要約(100字): VORPはBPMを基に「代替可能選手(BPM -2.0)」との差を出場時間で累積する指標です。一方RAPMやEPMは、味方・相手の文脈を含め、在場による得失点影響を直接推定します。
私たちの「アドバンスドスタッツ三部作」、その最終章へようこそ。
(※未読の方は、まずこちらの基礎指標編とVORP・インパクト指標編から読むことをお勧めします)
これまでの記事では「選手が何をしたか(ボックススコア)」と「その結果何が起きたか(インパクト)」という対立とジレンマを探求しました。この記事では、そのジレンマに対する現代の最も洗練された答えの一つ、「LEBRON」という指標を徹底的に解剖します。
第1章:LEBRONの構成(Box prior+RAPM+Luck補正)
LEBRONは、ボックススコア指標の「安定性」と、プラスマイナス指標の「文脈性」を融合させたハイブリッド指標です。その構造は、大きく3つの階層から成ります。
1-1. 土台となる「ボックス・プライア」
LEBRONの分析は、まず選手のボックススコアを元にした「事前情報(プライア)」の作成から始まります。これは、選手の役割(オフェンシブ・アーキタイプ)に応じて調整され、特にプレー時間が短い選手において、最終的な計算の精度と安定性を劇的に向上させます。
1-2. 骨格となるコアエンジン「RAPM」
次に、LEBRONはそのボックス・プライアを土台としながら、その骨格としてRAPM(正則化調整済みプラスマイナス)の計算を実行します。RAPMは、シーズン中の全てのプレー区切りを観測値とし、コート上の全選手の影響を連立方程式のように解くことで、チームメイトや相手の質を調整した、選手の純粋なインパクトを推定します。
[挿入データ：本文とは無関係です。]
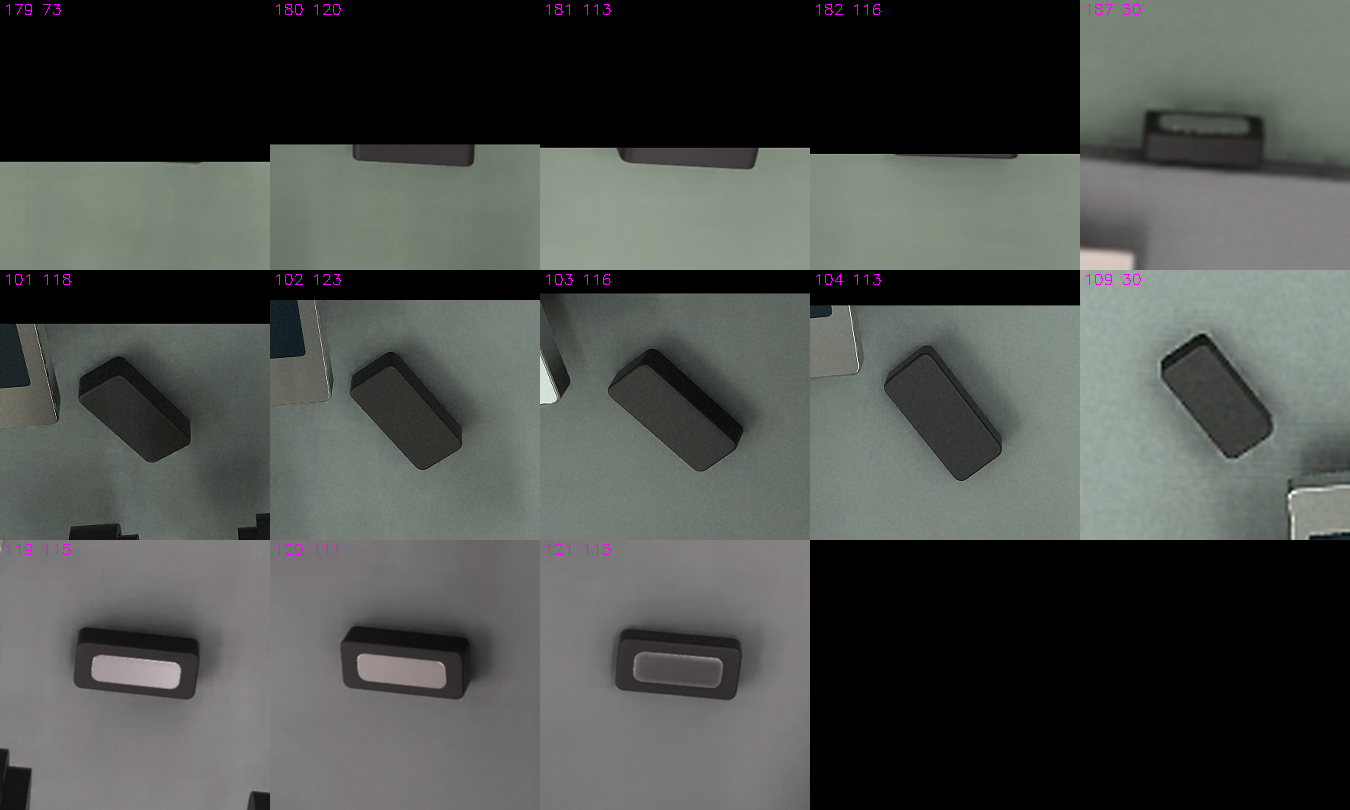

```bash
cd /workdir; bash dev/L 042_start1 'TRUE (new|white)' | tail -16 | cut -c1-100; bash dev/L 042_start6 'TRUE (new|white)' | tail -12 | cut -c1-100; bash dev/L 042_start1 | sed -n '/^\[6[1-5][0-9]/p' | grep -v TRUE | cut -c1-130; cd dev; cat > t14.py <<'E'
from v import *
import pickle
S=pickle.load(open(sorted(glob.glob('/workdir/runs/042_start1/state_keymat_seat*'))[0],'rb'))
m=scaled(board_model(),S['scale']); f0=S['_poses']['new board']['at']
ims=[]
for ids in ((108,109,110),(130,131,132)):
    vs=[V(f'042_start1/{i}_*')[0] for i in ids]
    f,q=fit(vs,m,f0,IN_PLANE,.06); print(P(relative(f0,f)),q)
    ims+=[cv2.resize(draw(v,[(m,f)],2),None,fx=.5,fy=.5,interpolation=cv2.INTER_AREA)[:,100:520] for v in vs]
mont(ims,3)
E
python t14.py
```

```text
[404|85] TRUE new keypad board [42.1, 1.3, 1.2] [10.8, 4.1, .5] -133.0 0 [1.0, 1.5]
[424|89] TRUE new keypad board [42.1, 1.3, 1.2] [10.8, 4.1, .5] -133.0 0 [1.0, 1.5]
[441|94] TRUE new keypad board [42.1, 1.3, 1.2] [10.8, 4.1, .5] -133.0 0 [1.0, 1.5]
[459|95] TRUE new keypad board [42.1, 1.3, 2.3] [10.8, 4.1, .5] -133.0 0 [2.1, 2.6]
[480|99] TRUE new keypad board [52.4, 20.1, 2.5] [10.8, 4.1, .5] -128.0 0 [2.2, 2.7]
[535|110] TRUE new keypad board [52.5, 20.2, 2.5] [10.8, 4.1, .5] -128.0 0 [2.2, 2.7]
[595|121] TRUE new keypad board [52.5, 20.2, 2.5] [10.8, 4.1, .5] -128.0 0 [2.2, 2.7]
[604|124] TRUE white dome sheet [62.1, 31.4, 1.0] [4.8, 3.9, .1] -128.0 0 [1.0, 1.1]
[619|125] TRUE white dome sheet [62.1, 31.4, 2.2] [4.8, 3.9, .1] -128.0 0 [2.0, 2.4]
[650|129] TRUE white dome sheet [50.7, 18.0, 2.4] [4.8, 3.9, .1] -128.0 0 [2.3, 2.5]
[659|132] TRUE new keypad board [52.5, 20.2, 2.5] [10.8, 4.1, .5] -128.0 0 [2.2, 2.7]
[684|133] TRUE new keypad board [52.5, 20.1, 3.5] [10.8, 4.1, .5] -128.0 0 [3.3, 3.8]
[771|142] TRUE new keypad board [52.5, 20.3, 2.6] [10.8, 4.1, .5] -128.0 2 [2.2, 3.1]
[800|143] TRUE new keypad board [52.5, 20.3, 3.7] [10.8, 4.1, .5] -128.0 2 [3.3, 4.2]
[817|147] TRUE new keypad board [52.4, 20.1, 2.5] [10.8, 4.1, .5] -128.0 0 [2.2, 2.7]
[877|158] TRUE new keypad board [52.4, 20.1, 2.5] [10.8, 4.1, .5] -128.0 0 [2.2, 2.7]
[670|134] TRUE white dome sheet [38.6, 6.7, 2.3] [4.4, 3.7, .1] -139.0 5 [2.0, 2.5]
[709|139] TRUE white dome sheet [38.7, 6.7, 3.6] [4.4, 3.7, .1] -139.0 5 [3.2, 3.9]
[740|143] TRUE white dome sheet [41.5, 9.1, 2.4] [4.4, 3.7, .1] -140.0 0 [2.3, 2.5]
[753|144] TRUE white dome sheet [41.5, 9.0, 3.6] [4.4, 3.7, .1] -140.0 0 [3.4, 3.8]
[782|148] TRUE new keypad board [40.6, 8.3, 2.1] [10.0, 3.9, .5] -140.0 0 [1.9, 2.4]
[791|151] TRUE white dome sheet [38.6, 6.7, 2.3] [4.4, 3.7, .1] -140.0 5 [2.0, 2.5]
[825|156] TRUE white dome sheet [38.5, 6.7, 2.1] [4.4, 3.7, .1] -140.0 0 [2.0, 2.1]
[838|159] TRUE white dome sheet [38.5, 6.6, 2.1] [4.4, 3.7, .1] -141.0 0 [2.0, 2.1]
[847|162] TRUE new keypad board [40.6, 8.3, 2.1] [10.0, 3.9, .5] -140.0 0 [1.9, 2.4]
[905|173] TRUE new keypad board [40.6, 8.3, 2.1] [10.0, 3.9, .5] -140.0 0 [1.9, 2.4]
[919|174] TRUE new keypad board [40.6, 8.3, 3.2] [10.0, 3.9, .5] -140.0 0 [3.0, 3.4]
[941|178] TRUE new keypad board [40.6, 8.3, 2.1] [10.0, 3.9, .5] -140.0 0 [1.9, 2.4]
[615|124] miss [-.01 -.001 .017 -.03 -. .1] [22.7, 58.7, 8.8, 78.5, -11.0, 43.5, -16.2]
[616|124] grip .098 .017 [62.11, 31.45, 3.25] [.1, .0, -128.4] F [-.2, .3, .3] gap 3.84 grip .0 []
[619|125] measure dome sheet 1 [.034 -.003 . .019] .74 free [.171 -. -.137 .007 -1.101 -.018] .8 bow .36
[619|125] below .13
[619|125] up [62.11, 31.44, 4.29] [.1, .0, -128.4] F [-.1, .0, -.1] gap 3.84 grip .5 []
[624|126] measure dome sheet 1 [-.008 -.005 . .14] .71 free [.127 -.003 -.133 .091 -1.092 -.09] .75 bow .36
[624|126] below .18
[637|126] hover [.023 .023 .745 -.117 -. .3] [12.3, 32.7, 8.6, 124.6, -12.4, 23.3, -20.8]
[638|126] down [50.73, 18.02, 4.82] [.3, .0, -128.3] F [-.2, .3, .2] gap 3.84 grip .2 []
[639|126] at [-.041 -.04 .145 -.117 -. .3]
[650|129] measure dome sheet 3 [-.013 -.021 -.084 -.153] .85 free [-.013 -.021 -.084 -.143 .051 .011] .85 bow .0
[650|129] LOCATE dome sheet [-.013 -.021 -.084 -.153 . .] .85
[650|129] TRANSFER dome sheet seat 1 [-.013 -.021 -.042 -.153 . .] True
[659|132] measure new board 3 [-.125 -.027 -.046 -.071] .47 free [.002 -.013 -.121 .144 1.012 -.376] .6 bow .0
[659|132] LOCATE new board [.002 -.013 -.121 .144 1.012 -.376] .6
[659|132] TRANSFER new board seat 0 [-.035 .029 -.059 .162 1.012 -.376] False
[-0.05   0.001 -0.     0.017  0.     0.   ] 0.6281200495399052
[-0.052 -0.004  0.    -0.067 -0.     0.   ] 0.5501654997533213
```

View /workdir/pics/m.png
1-3. Luck調整とは:相手3P/FT・味方決定率の揺らぎ
LEBRONが他の指標と一線を画す最大のイノベーションが、「Luck調整」です。バスケットボールには、選手のコントロールを超えた偶然が大きく影響します。LEBRONは、これらの「運」の要素を統計的に中和し、選手の再現可能な「スキル」の部分を分離しようと試みます。
第2章:O-LEBRONとD-LEBRON – 攻守の価値の解剖
LEBRONは、選手の貢献をオフェンスとディフェンスに分けて評価します。
2-1. O-LEBRON:オフェンス価値の解剖
O-LEBRONは、選手が100ポゼッションあたりでチームのオフェンス効率をどれだけ向上させたかを測定します。その評価は、得点効率(TS%)やプレーメイクの質、ショット創出力など複数の特徴量が反映されます。
2-2. D-LEBRON:分析の最前線への挑戦
ディフェンスの測定は分析における最難関です。D-LEBRONは、ボックススコア、選手追跡データ(リムプロテクションなど)、そして選手の守備的な役割(例:「アンカー・ビッグ」)を組み合わせる「三角測量」のアプローチでこの難問に挑みます。
第3章:ケーススタディ – 選手の「損益計算書」を読む
データ取得:2025-09-20(JST)/出典:BBall Index LEBRON Database
選手名 | チーム | O-LEBRON | D-LEBRON | LEBRON (合計) |
---|---|---|---|---|
ルカ・ドンチッチ | DAL | +7.4 | -0.2 | +7.2 |
アレックス・カルーソ | CHI | -0.5 | +3.2 | +2.7 |
ヤニス・アデトクンボ | MIL | +5.8 | +1.5 | +7.3 |
注:値は代表的なシーズン(2023-24)のパフォーマンスを反映。
- オフェンスエンジン:ルカ・ドンチッチ
2023-24シーズン、O-LEBRONでリーグ首位を記録。彼の価値は、莫大なオフェンスでのプラスが、ディフェンスでのわずかなマイナスを遥かに上回る点にあります。 - ディフェンスの要:アレックス・カルーソ
3シーズン連続で全ガード中トップのD-LEBRONを記録。オフェンスでの貢献は平均以下ですが、ディフェンスで莫大な価値を生み出すことで、高い総合評価を得ています。 - 両面の支配者:ヤニス・アデトクンボ
O-LEBRONとD-LEBRONの両方でエリート級の数値を記録し、莫大な「純利益」を生み出す、MVPの理想像を体現しています。
結論:LEBRONが示すもの
LEBRONは、選手の価値を「損益計算書」に例えることで、我々にGMのような視点を与えてくれます。それは、あらゆる「GMレベル」の意思決定において、不可欠な構成要素です。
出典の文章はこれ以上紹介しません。